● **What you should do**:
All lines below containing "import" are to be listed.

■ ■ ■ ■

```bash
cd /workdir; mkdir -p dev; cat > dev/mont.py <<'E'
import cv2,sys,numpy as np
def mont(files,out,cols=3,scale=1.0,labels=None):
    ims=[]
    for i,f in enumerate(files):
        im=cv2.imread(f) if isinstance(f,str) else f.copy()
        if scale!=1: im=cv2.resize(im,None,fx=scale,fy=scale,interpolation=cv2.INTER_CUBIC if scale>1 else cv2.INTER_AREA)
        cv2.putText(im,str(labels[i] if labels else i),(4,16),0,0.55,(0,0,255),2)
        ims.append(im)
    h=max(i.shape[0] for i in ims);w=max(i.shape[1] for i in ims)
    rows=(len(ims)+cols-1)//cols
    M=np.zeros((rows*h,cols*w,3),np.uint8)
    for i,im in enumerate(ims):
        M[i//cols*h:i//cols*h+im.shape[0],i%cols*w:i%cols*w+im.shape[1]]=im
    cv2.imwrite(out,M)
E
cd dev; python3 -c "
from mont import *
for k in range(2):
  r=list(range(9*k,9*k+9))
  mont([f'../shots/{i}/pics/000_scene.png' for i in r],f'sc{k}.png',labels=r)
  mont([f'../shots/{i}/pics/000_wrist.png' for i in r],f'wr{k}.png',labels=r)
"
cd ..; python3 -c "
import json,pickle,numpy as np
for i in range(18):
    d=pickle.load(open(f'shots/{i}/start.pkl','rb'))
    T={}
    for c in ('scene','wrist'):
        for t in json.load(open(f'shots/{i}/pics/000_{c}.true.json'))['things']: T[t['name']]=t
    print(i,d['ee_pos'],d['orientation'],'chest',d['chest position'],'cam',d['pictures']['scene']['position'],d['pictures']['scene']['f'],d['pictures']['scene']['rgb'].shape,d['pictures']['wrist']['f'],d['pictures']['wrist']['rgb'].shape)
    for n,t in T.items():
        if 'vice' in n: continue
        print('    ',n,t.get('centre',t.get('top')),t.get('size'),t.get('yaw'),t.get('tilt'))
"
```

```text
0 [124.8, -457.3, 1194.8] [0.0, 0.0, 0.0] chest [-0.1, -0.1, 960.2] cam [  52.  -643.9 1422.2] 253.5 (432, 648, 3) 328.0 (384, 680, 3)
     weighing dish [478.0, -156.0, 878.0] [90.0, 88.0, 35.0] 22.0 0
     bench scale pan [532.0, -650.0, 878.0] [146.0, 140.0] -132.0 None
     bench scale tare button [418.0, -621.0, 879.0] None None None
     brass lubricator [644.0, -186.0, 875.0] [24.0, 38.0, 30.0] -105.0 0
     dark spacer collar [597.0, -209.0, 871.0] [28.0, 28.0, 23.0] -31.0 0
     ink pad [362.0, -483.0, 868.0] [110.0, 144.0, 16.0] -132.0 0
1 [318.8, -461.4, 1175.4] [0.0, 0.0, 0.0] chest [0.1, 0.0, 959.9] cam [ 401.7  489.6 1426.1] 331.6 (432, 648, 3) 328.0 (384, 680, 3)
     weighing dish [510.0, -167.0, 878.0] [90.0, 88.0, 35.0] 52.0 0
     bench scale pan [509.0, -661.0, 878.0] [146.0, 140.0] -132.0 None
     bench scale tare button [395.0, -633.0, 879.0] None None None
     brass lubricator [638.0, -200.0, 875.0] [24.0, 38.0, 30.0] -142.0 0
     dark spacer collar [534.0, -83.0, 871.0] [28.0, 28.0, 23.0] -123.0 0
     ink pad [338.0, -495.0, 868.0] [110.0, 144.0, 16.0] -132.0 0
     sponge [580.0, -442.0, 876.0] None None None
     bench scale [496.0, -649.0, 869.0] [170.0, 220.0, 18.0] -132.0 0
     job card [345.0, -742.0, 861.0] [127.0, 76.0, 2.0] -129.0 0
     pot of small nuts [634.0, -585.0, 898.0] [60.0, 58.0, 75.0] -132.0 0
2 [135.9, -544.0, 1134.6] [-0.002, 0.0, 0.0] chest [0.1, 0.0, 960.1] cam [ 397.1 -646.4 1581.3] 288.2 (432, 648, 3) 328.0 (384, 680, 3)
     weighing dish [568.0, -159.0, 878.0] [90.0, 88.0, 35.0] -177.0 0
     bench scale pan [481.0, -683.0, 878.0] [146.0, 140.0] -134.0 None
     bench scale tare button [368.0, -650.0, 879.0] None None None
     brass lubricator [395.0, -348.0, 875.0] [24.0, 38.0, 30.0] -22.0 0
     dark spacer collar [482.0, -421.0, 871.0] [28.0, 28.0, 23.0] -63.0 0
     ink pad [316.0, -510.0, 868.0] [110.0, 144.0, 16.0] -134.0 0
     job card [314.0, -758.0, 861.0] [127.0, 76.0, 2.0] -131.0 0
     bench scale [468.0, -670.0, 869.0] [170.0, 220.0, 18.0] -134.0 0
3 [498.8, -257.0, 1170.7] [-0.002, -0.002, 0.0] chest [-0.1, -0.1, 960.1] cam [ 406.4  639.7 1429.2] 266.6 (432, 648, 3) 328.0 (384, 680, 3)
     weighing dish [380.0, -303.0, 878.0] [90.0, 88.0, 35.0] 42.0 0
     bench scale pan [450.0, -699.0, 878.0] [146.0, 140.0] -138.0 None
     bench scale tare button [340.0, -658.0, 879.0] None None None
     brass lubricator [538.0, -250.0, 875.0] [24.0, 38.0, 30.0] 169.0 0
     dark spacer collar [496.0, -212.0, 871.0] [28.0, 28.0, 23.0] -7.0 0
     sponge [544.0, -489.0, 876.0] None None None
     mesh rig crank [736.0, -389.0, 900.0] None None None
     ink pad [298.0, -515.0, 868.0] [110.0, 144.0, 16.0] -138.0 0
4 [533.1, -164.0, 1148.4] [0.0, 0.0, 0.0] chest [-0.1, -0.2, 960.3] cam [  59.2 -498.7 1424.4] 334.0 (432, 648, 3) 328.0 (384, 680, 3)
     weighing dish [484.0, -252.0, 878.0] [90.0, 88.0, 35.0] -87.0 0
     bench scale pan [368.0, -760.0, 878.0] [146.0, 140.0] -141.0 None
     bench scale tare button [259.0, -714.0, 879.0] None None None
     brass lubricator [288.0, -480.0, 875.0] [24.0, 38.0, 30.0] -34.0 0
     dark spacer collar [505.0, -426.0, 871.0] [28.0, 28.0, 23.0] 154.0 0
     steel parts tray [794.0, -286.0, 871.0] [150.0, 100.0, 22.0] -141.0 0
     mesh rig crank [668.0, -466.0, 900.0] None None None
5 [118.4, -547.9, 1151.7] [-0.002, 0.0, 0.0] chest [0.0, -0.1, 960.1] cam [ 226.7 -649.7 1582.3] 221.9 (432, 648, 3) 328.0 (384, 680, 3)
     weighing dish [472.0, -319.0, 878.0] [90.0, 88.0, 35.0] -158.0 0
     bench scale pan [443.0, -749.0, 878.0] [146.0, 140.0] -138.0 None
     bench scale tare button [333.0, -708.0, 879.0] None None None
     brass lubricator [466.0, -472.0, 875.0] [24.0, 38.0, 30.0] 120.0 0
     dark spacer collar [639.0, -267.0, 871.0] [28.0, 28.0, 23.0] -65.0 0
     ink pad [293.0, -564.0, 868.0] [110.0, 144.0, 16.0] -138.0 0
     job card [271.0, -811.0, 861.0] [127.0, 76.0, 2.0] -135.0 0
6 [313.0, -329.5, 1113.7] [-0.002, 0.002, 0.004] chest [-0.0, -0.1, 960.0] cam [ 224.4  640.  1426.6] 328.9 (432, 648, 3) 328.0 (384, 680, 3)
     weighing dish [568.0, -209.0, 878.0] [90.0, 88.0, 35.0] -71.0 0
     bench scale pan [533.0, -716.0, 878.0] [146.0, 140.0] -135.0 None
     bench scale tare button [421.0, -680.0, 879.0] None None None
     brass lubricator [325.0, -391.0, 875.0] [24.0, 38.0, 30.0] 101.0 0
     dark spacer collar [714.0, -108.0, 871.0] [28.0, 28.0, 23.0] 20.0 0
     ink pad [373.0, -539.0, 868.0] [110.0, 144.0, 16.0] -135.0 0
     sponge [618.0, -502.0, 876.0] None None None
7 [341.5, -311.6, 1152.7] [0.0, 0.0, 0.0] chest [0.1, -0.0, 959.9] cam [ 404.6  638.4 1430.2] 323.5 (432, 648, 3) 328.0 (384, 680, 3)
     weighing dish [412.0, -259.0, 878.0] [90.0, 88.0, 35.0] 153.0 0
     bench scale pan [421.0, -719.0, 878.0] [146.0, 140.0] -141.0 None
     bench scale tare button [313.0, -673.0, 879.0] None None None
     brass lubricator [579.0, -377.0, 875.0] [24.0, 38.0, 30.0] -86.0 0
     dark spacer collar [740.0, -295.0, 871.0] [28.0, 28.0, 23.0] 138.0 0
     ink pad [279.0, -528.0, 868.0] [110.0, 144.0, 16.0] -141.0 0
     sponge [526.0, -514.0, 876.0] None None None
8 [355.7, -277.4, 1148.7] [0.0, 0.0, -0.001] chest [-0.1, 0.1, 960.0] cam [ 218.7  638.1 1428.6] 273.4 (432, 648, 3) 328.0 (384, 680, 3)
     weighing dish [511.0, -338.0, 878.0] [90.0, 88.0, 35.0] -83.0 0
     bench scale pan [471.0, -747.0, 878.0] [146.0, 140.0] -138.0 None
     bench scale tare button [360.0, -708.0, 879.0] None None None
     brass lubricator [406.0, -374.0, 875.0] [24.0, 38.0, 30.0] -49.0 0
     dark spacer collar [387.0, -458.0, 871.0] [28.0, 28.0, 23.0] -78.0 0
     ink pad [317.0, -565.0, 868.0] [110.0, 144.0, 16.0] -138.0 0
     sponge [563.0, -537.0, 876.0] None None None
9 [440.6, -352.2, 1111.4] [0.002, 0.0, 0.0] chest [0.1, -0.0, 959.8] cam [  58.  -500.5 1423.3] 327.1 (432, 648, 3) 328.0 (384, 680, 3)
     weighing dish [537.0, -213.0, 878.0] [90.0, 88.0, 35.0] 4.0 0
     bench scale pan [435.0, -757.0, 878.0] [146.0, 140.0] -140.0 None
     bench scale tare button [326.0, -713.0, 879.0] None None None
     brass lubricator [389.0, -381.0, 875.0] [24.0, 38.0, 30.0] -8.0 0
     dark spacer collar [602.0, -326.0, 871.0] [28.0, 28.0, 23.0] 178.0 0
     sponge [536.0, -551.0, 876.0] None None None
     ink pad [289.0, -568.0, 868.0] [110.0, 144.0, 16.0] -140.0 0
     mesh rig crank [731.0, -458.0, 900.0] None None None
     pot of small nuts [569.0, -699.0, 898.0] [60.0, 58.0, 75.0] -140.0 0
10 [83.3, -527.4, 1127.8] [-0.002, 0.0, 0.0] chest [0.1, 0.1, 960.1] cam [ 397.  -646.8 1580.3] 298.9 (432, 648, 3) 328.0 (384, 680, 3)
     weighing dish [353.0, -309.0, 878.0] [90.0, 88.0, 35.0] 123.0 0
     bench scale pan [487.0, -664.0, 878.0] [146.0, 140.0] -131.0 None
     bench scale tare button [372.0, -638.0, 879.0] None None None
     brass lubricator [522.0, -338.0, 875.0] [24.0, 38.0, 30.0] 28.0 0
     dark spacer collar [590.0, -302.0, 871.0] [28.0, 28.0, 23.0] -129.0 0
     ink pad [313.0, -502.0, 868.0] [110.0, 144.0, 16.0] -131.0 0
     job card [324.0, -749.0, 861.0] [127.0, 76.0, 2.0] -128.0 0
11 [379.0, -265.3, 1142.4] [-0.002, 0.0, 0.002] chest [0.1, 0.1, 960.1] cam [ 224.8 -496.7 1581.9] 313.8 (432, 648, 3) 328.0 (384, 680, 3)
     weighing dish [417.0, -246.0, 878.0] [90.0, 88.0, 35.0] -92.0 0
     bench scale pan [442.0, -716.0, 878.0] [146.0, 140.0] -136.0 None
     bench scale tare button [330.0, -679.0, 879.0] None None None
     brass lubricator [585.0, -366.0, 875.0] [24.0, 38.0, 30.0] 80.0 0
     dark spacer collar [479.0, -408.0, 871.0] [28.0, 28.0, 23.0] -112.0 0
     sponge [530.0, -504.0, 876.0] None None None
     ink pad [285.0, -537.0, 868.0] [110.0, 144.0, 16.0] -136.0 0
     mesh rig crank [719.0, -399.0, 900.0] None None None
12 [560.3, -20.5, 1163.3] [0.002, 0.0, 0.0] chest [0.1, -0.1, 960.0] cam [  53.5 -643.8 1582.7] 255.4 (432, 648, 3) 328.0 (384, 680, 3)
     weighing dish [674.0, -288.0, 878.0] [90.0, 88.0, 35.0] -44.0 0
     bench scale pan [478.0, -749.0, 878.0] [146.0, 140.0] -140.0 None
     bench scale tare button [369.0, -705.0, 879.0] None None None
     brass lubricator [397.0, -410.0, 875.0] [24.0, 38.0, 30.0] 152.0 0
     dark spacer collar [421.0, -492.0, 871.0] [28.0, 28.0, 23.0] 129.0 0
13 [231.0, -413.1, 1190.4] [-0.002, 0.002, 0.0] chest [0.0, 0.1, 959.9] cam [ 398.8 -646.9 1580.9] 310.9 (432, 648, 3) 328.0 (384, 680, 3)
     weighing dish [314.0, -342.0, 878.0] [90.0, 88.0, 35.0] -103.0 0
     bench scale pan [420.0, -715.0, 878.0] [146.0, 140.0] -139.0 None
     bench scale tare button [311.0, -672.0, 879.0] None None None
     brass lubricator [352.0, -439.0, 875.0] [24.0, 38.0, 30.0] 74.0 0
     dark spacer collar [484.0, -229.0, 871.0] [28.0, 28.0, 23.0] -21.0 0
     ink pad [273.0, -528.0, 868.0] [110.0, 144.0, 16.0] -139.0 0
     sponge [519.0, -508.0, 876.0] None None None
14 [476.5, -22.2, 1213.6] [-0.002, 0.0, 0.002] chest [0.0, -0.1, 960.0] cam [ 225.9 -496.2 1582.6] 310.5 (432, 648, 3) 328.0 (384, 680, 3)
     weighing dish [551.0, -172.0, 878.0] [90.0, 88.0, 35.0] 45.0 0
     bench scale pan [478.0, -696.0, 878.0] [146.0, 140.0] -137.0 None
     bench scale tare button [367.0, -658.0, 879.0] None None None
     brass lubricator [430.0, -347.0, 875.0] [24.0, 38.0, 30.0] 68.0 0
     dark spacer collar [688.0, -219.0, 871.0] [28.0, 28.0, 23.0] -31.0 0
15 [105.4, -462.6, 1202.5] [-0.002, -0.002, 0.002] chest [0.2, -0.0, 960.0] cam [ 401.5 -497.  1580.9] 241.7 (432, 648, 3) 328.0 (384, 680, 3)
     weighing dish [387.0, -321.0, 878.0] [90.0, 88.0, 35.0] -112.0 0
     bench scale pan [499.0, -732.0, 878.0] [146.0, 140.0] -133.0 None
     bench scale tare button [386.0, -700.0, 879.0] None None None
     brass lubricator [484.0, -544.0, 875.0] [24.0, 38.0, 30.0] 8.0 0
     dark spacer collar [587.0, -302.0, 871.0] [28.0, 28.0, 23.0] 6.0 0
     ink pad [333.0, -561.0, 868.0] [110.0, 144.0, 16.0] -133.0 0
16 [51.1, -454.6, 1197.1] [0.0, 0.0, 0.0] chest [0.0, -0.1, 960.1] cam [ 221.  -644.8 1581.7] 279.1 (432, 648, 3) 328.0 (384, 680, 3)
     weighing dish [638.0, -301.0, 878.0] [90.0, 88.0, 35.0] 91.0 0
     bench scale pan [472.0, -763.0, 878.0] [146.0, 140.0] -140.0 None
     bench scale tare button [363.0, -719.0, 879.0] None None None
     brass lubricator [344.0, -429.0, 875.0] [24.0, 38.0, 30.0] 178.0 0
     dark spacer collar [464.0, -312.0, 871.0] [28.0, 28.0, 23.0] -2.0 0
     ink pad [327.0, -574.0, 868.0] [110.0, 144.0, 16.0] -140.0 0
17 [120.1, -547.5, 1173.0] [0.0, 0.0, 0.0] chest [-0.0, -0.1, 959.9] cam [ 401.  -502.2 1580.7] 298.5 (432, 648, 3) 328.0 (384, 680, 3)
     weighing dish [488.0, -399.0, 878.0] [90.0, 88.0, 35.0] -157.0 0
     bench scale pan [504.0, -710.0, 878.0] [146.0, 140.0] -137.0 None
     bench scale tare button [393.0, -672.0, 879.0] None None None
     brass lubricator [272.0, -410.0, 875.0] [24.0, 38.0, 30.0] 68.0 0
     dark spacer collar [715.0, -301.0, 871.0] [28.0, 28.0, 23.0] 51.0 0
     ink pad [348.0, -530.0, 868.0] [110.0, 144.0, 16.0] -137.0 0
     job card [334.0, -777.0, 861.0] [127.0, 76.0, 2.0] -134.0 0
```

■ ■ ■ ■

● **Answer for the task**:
import cv2,sys,numpy as np
from mont import *
import json,pickle,numpy as np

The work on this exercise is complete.